Q&A: Sy Montgomery

Sy Montgomery (photo by Vicki Stiefel)

There are a lot of wonderful writers living in our state. As the Director of the NH Center for the Book  I get the opportunity to talk to many of them. This interview series of Q&As with New Hampshire authors here on Book Notes lets me share that experience a bit with my blog readers.   

If someone hasn't read your work yet, where should they start?
If the someone is a young person, I'd start with one of my children's books, depending on whether the readers likes snakes, tarantulas, bears, tree kangaroos, snow leopards, pink dolphins, tigers, tapirs, domestic animals (I wrote a biography of the autistic genius, Temple Grandin, who creates humane designs for food animals) or (coming this spring) cheetahs.
 If the someone is older, again, I'd pick the animal of their choice. My favorite book for adults is Journey of the Pink Dolphins: An Amazon Quest. But the best known of my books is the closest thing I will ever write to a memoir, The Good Good Pig, about my life with Christopher Hogwood, a great big Buddha master with a flexible nose disk and a curly tail.  

When did you first think of yourself as a writer?
In my second high school, we put out a weekly newspaper, and I was a regular contributor and later one of the feature editors. 

How did you end up living in NH?
I had worked for five years as a newspaper reporter in New Jersey when I quit my job and moved to a tent in the outback of Australia to study emus, flightless, ostrich-like birds who I would follow all day, recording their every movement. After six months of living in a tent, I realized I could never return to an office, even one as informal and exciting as a newsroom. To keep on writing about the animals and natural habitats of the world, I became a freelance writer, like my husband, Howard Mansfield. We could live anywhere on the planet.  We chose NH because it was 90 percent forested and retained about 90 percent of its natural wetlands. It's a decision we have never for a moment regretted. We love it here.
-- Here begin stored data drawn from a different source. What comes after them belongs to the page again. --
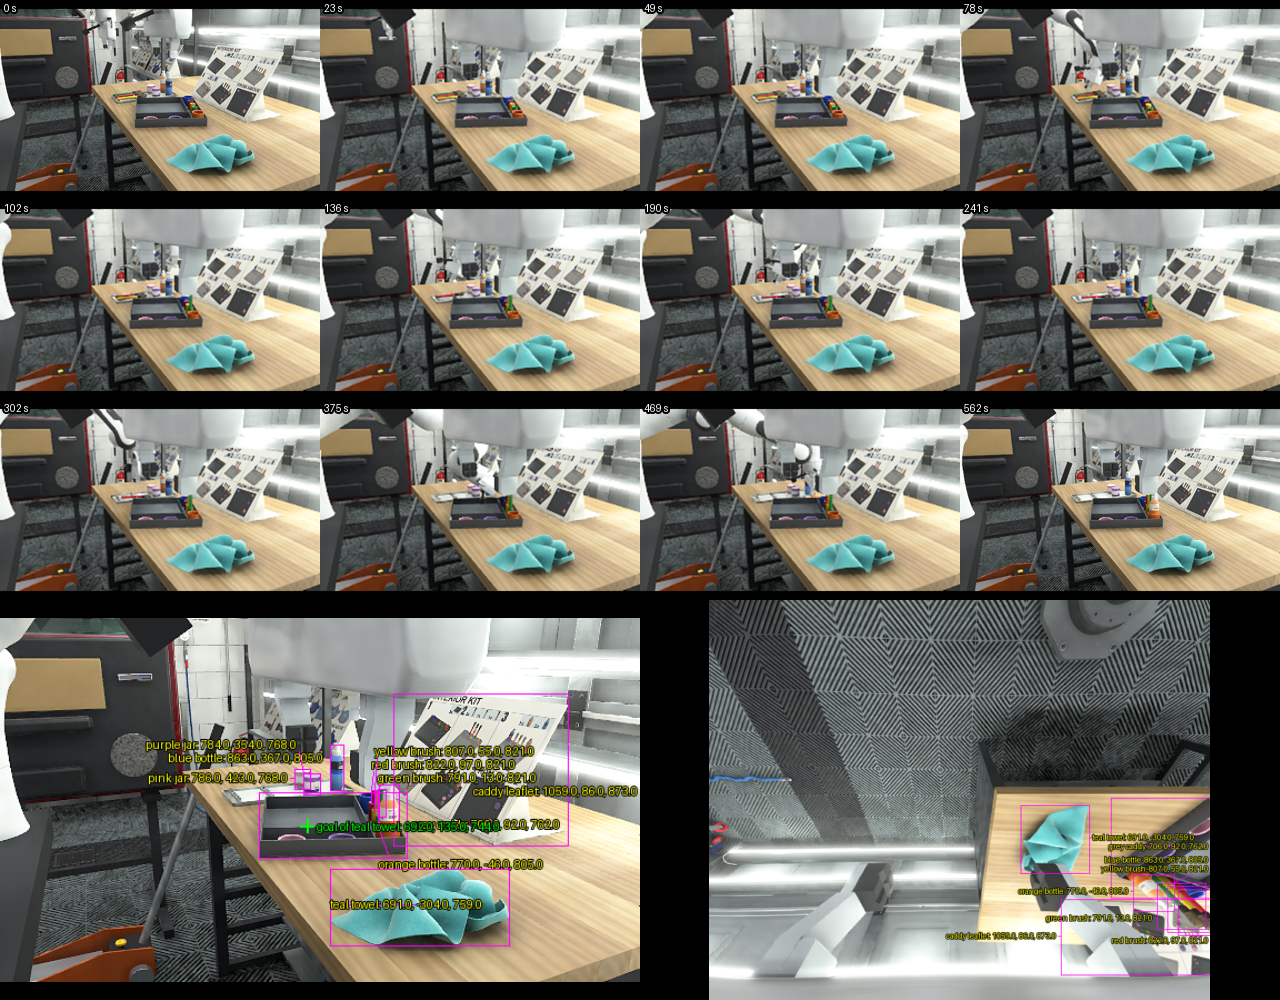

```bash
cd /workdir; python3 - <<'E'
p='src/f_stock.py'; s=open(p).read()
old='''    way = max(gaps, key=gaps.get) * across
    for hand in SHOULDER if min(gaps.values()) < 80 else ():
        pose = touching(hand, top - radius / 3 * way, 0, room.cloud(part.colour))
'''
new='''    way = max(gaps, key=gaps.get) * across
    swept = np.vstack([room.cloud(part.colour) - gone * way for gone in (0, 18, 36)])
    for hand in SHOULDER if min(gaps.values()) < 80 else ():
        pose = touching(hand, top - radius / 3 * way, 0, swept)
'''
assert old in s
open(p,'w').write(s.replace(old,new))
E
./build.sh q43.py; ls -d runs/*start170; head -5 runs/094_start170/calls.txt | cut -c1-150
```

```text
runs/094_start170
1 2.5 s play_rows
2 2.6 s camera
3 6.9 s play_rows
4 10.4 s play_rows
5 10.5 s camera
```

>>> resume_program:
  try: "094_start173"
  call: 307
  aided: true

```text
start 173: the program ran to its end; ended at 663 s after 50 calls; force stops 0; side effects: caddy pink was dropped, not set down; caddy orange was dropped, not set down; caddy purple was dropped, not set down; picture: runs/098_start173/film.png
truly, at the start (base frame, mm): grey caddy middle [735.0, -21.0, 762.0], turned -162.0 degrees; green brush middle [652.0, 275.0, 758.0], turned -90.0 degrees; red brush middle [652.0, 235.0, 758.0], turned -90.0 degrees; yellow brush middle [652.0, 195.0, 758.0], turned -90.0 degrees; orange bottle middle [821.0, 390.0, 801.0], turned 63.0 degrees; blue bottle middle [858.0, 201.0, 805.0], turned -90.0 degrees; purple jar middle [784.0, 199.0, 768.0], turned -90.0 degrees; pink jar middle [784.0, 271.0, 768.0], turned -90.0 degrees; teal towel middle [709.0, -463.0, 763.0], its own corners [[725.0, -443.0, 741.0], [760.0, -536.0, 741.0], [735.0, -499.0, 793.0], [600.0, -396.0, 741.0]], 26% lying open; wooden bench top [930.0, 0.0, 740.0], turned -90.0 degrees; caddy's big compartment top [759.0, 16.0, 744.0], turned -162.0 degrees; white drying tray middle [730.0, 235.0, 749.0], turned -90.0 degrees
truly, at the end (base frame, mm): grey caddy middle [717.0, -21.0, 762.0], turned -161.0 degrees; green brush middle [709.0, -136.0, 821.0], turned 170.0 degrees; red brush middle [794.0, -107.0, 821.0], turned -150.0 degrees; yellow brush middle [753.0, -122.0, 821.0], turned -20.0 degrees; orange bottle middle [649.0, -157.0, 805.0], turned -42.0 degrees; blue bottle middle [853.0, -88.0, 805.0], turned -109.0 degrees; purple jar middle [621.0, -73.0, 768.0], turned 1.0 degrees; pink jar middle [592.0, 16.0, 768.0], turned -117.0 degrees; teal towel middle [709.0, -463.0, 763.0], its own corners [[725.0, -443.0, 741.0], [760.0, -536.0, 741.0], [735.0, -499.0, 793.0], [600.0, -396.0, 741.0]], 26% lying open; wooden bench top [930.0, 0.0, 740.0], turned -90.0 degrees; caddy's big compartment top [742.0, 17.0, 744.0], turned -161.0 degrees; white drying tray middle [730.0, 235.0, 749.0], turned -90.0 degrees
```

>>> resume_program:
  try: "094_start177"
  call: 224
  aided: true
After a childhood moving constantly with my military father, I have finally found a home.    

Where do you like to write?
In the field, I've written in tents dripping with water, under mosquito nets weighed down with the excrement of lizards and tarantulas, and in houseboats so overrun with cockroaches that some of them are squashed in my journal's pages.  But at home, here in Hancock, I love writing at my little desk in my ground-floor office, surrounded by pictures of animals and artifacts from my travels (an octopus beak; a life-size museum-quality model of Archeopteryx; a shed tarantula skin) and near enough to the kitchen to keep an eye on the soup. 
How important is place in your writing?
Extremely--as most animals are, like we, a product of their habitat. 

What do you do when you aren't writing?
I love to walk in the woods with our border collie, take care of our flock of laying hens "The Ladies," and anything involving animals, from practicing falconry to visiting the New England Aquarium in Boston.
What’s the best piece of advice (writing or otherwise) you were ever given?
It doesn't matter if you're happy. It just matters to get your work done. This from my best friend, bestselling author Elizabeth Marshall Thomas

What books do you love and what about them speaks to you?
What I love best about my favorite books is their authenticity--whether fiction or nonfiction. EB White really did understand spiders, and this is evident in Charlotte's Web. Liz Thomas lived among and loved and admired the Bushmen, and this is as clear in her fiction about paleolithic people as in her memoirs. And my husband's books about time and place are completely genuine--I know, because I have lived those pages, too.   

What are you working on now?
I am writing a book for adults Soul of the Octopus, to be published by Simon and Schuster in 2015, about my (many-armed) love affair with giant Pacific octopuses I have known at the New England Aquarium and the tropical octopuses I have met in the wild, since I learned SCUBA.  In the course of my research, those I've met at the aquarium have come to recognize me, and when we take the top off the tank, each octopus comes to greet me, feeling and tasting me with her strong. white suckers (and giving me hickies which I then have to explain to Howard!) 

What do you want to share that I neglected to ask about?
You neglected nothing! Thank you for the interview!